She was known, too, as an exceptional twister. This became widely visible at the 1988 Olympics, in the floor routine that won her a silver medal and helped the USSR earn a team gold: Her first tumbling pass was a simple full-in-back-out—two tucked backflips in the air with a twist in the first one. Her second pass was a two-part sequence in which a laid-out front flip with one and a half twists led into a double-twisting layout—a laid-out backflip with two full twists. A grand total of four and a half twists. When she drove these moves home, it was viscerally gratifying to hear the slam of her feet on the floor. Flight, so many spins in the air that a novice viewer couldn’t keep track, then bam! Glue.
The landings. The full length of Svetlana’s body furled when she landed, almost like she was taking a bow. She bent much more deeply than most gymnasts do, particularly when vaulting or dismounting. Then, after that hammer-like motion nailed her feet to the floor, she arose from that low posture as if her spine were being unrolled by a dowel—one vertebra at a time. It was a subtle but remarkable habit that lingered in a viewer’s mind. Certainty, then a measure of grace.

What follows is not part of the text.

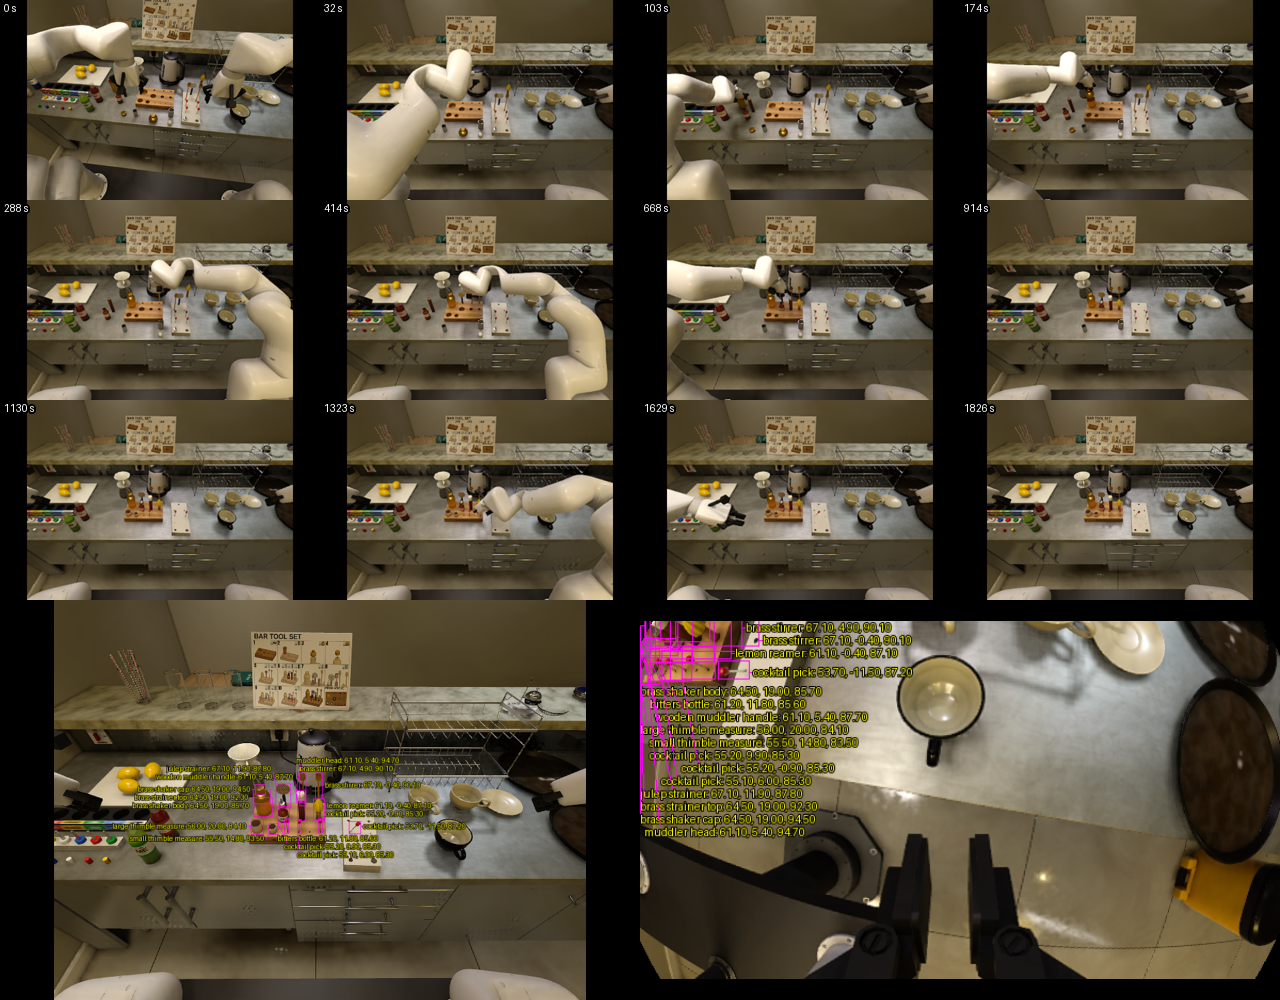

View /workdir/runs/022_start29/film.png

Even in the earliest footage of Svetlana in competition—at the 1985 Junior Cup, when she was only twelve years old and not yet at her full adult height—she w
as already displaying the trademarks of her gymnastics style. She went on to win two team championships at the Olympics, in 1988 and 1992. All told, she took home five Olympic medals, three of them gold. In her eleven years competing at the international level, she also won a World Championship all-around title, collected various wins at World Cups and European Championships, and twice earned a perfect ten in the floor exercise. But she was distinct among champions—famous less for winning than for winning in a particular way. Exactly what way, however, is harder to articulate.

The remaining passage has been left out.